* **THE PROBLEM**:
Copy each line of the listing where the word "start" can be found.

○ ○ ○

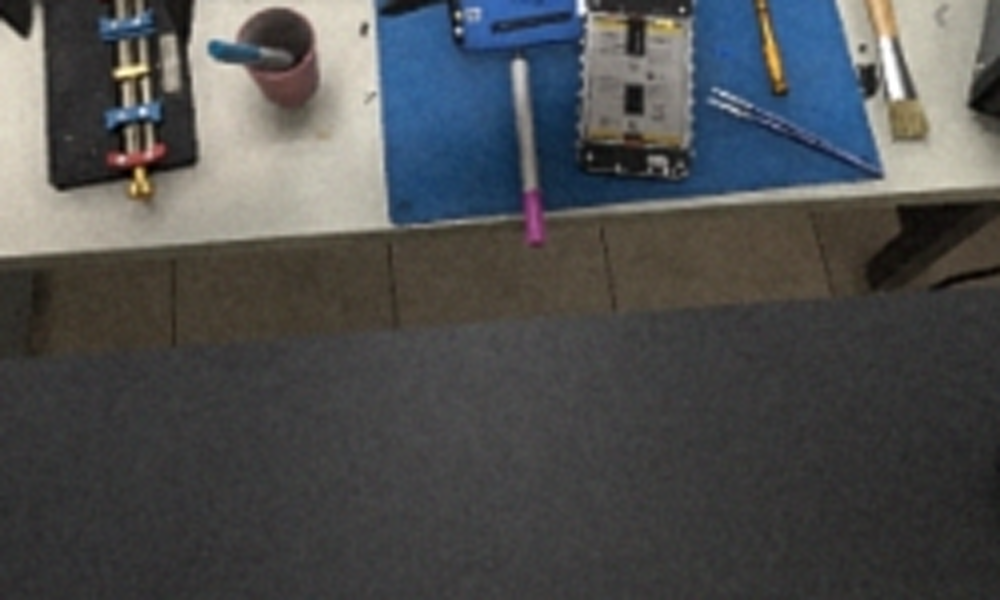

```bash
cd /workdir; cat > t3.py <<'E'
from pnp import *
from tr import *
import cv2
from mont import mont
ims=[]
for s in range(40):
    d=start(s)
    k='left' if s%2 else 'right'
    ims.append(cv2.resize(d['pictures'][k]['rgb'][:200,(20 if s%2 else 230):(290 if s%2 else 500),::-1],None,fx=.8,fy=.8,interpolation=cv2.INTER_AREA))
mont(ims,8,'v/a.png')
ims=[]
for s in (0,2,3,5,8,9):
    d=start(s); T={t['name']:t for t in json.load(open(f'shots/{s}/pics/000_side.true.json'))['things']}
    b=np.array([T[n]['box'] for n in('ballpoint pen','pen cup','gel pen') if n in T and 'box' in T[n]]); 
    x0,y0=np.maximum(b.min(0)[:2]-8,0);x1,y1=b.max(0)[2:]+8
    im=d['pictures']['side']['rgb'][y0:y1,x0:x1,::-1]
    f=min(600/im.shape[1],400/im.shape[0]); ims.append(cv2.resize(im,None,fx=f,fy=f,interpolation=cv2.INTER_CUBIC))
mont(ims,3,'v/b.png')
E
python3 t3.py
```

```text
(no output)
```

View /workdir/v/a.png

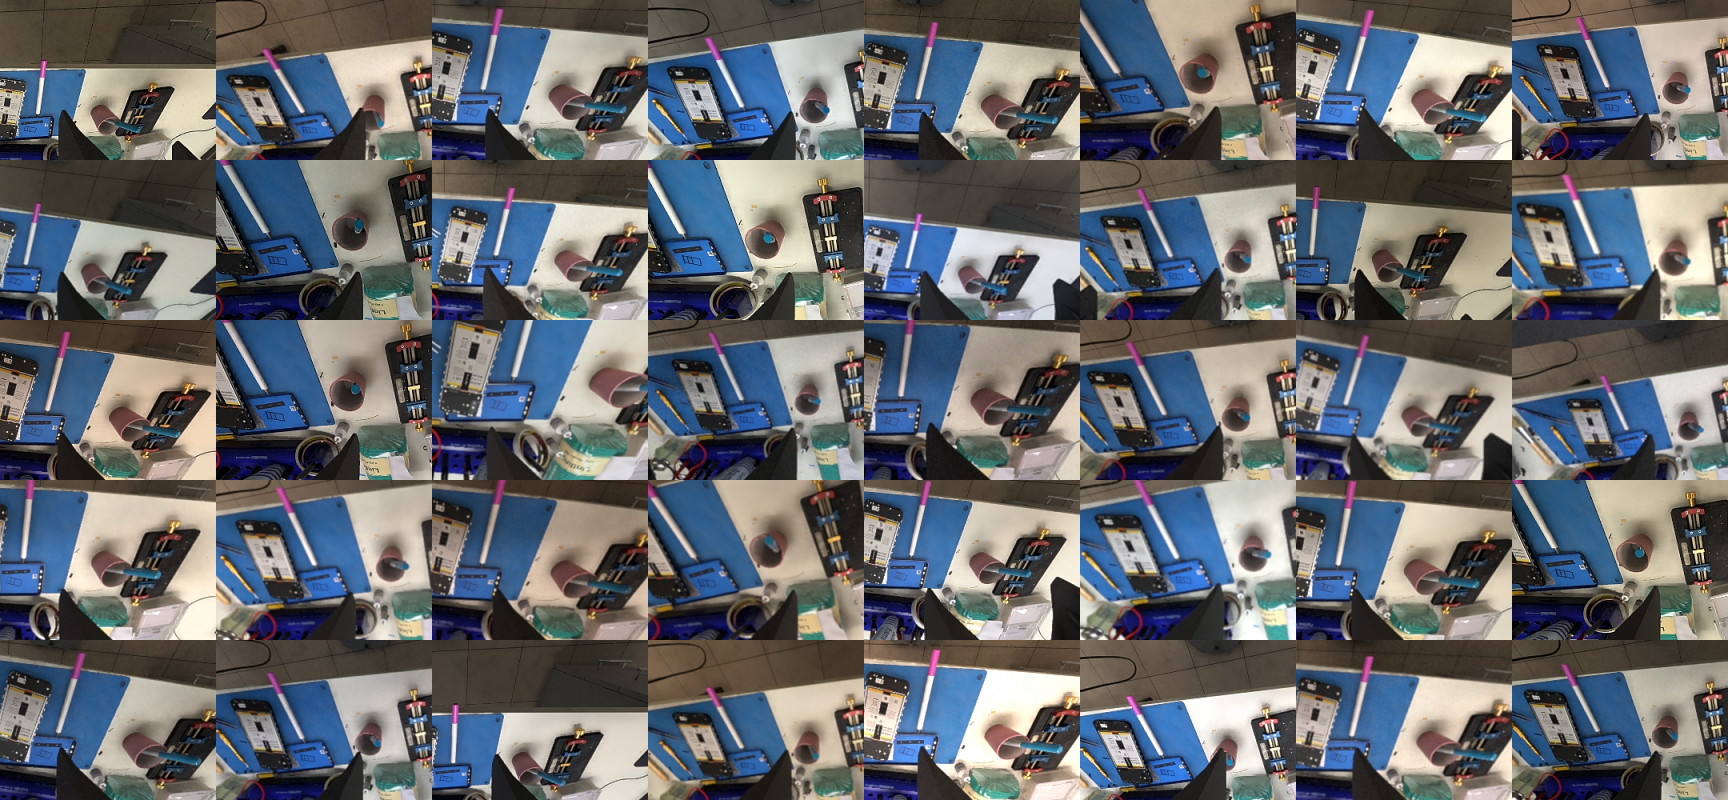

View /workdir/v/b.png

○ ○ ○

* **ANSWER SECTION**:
    d=start(s)
    d=start(s); T={t['name']:t for t in json.load(open(f'shots/{s}/pics/000_side.true.json'))['things']}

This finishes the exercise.